The ratio of OsPLATZs whose promoters contain certain types of cis-acting elements. Cis-acting elements were identified by PlantCARE using the 2 kb fragment from upstream of the transcription start site of each OsPLATZ gene. The graph was generated based on the ratio of OsPLATZs (x-axis) whose promoters contain certain types of cis-acting elements related to different conditions (y-axis). The cis-acting elements related to cell cycle, transcription, development, hormone, abiotic/biotic stress, and polyadenylation machinery are represented by different colors.

Figure 6

Prediction of the tertiary structures of OsPLATZ proteins and their binding to DNA fragments. (A) Protein 3D structure prediction of OsPLATZs. Different colors distinguish individual members, and regions with low confidence are hidden.
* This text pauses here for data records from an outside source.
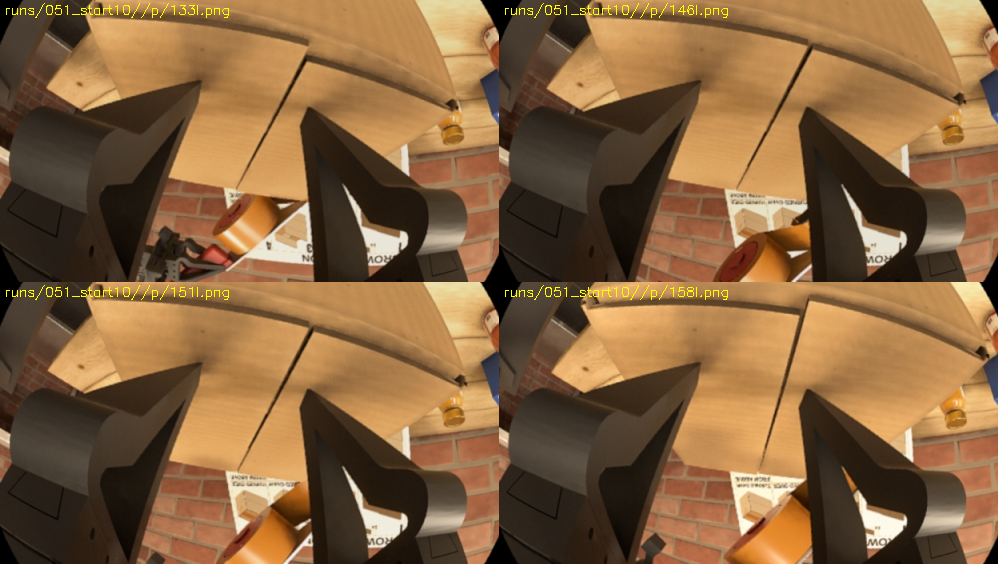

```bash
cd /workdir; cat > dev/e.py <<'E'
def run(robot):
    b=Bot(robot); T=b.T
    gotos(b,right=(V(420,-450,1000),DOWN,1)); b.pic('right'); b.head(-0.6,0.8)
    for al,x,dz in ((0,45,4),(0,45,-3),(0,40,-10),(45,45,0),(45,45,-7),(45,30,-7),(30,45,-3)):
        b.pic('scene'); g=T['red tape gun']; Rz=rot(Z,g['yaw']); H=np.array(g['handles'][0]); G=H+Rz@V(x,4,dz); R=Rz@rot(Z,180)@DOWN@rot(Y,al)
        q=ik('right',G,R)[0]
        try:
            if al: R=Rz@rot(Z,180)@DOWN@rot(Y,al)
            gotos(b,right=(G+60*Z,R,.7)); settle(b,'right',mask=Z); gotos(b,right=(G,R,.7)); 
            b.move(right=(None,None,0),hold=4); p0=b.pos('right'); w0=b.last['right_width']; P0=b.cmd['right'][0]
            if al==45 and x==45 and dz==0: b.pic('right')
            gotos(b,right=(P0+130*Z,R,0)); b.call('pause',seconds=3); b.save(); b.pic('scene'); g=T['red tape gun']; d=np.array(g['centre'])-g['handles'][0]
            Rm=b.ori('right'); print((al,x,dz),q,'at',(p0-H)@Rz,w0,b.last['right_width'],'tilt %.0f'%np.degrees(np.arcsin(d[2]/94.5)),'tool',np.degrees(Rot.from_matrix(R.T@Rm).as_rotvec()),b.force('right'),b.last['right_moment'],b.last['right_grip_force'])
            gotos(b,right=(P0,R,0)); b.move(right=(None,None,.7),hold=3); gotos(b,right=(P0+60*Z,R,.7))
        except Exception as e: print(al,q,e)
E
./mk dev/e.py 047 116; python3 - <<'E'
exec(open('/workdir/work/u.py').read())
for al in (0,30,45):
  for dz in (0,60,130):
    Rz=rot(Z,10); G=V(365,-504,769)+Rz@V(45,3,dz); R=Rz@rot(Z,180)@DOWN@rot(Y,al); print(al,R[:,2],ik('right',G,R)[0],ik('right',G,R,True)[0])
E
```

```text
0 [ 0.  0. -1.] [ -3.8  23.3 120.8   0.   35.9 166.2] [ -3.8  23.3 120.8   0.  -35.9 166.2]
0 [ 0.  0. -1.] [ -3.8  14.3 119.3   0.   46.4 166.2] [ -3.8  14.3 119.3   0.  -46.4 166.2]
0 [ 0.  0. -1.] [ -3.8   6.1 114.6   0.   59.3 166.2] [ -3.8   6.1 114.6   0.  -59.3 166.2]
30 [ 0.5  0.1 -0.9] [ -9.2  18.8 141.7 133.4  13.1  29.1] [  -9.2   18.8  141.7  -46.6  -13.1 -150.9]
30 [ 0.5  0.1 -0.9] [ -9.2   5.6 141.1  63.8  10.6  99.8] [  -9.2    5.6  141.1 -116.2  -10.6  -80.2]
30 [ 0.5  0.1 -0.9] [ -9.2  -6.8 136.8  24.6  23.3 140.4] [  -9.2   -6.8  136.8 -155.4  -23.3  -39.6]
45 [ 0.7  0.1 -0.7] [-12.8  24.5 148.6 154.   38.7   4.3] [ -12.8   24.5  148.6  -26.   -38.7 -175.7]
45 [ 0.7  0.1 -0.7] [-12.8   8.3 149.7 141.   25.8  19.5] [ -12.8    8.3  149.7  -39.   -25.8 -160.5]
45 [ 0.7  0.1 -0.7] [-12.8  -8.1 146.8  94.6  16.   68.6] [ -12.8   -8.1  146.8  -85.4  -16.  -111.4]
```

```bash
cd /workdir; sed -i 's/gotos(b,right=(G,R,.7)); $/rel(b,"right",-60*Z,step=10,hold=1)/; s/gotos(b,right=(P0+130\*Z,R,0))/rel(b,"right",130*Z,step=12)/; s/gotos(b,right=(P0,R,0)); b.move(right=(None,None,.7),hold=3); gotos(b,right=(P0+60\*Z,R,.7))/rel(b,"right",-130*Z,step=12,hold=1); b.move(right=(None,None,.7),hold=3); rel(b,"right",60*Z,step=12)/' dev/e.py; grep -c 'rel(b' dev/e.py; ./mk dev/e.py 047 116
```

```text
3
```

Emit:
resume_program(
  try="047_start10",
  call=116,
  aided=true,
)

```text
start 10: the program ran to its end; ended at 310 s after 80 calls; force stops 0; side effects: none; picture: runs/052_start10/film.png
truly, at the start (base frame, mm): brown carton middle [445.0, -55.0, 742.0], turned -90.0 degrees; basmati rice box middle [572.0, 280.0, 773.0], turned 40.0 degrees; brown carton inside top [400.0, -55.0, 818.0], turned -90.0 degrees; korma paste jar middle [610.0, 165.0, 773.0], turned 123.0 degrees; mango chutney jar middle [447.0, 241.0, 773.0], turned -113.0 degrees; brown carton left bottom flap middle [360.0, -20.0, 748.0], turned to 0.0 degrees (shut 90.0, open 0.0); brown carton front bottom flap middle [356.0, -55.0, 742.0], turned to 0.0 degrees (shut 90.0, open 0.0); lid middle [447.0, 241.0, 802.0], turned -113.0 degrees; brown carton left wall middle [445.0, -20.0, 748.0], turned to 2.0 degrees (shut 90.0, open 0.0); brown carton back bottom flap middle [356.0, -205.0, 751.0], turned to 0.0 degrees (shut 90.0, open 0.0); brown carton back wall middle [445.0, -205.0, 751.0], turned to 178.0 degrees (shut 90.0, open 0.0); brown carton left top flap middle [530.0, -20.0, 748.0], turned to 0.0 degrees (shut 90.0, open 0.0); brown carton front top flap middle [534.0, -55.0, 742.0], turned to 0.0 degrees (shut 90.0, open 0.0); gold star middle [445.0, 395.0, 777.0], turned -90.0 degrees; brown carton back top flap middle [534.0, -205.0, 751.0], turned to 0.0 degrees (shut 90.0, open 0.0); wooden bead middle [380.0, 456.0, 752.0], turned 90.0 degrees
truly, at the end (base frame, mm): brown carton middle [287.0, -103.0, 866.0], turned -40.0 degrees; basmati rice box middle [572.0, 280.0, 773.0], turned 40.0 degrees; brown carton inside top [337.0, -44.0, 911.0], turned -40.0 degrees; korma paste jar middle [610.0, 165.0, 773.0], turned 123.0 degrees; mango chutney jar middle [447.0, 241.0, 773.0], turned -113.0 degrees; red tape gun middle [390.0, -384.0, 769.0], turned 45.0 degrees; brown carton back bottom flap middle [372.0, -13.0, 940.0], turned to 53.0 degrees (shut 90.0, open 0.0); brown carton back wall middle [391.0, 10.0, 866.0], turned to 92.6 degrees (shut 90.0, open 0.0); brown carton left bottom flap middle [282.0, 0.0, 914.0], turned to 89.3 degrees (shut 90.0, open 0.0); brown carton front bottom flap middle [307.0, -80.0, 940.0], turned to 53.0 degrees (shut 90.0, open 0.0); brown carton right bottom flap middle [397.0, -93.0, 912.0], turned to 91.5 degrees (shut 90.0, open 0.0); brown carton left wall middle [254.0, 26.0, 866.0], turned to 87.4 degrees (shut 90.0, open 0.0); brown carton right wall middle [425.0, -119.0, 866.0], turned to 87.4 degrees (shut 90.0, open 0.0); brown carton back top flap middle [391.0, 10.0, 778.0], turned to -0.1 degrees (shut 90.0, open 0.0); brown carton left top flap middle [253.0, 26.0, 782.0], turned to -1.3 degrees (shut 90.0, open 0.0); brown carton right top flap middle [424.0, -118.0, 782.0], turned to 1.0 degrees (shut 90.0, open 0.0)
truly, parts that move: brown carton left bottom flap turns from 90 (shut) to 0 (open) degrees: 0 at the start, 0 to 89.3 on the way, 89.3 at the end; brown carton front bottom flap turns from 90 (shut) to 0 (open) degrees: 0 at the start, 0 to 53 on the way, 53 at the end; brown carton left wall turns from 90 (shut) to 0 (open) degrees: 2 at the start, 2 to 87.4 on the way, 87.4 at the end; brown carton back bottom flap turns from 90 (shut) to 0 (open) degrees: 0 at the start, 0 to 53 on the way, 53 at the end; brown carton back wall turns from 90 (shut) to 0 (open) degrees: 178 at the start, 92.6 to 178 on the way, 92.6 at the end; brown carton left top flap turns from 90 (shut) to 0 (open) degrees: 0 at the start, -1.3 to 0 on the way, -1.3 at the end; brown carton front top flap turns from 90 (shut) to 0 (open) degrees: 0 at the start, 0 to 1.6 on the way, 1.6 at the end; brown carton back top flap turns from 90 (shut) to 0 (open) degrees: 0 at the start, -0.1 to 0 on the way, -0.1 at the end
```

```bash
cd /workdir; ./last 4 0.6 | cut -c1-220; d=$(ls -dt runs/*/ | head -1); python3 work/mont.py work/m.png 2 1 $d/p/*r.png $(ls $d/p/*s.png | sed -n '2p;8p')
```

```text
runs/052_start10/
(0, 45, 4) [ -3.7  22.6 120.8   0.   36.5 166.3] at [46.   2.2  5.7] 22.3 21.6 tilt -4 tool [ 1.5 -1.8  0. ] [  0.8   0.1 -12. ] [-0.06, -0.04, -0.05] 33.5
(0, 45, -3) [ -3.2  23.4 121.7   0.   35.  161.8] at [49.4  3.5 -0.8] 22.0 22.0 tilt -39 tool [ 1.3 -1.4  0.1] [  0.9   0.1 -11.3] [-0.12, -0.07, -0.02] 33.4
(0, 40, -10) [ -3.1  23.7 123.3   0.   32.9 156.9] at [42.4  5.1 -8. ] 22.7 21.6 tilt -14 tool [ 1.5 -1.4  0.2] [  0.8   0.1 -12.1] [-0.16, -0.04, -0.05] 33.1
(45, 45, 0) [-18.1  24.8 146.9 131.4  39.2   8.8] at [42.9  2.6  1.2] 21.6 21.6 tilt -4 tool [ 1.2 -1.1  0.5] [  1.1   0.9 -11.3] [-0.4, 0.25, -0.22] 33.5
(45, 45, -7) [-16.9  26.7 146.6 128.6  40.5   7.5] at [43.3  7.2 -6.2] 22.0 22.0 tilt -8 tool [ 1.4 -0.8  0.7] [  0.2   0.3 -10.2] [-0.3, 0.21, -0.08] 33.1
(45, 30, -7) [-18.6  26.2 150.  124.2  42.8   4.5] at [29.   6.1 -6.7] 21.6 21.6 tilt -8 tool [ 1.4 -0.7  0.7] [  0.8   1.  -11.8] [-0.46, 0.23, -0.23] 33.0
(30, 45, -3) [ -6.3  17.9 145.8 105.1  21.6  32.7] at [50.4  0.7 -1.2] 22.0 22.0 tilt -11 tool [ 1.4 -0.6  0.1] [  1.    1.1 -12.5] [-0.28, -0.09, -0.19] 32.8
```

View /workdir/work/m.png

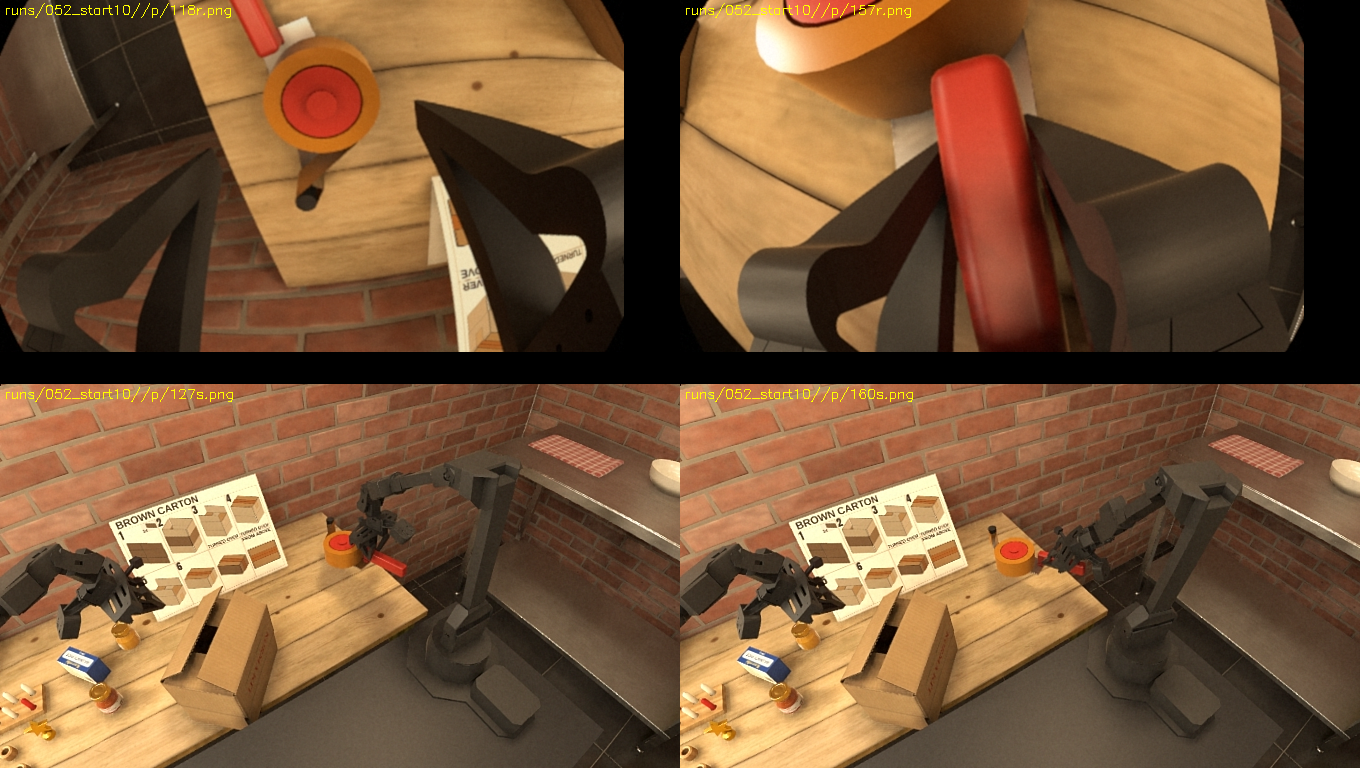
The dashed box represents the merged diagram of the “C”-shaped structures of the 15 rice PLATZs. (B) Prediction of binding between OsPLATZs protein and DNA fragment, where light blue represents α-helices, magenta represents β-strands, and metallic colors represent random coils. DNA fragments with A/T rich sequences published in pea were used to carry out protein–DNA docking analyses. Protein tertiary structure prediction based on AlphaFold3.

Figure 7

Expression patterns of OsPLATZ genes. (A) Expression patterns of OsPLATZs in different tissues analyzed using Plant Public RNA-seq data. The OsPLATZ genes are located on the right, and the tissues are at the bottom of each column. The color scale represents expression levels: red represents higher and white represents lower. The data values are shown as log₂ (FPKM). (B) qRT-PCR of OsPLATZs in different tissues and stages. R, root; S, stem; L, leaf; P, 3-6 cm panicle; O, ovary; A, anther; C, caryopsis; DAP, day after pollination.

Figure 8

Subcellular localization of OsPLATZs in rice protoplasts. pUbi::nGFP as control, H2B-mCherry fusion protein as a nuclear localization marker. GFP, green fluorescence of fusion proteins; mCherry, monomeric cherry fluorescent protein; Merged, merged microscopic images. Scale bars = 10 μm.

Figure 9

Phenotypic analyses of OsPLATZ1 knockout mutants. (A) Mature caryopses of ZH11, osplatz1-1, and osplatz1-2. Bars = 5 mm. (B) Surface views of cracked mature caryopses from ZH11, osplatz1-1, and osplatz1-2. Bars = 1 mm. (C) Chalky caryopses percentage of ZH11, osplatz1-1, and osplatz1-2 were quantified. n = 30, ** p < 0.01. (D) Statistical analysis of caryopses length, width, and thickness of ZH11, osplatz1-1, and osplatz1-2. n = 30, ** p < 0.01. ns, not significant. (E) Comparisons of 10-caryopses length, width, and thickness of ZH11, osplatz1-1, and osplatz1-2. Bars = 5 mm.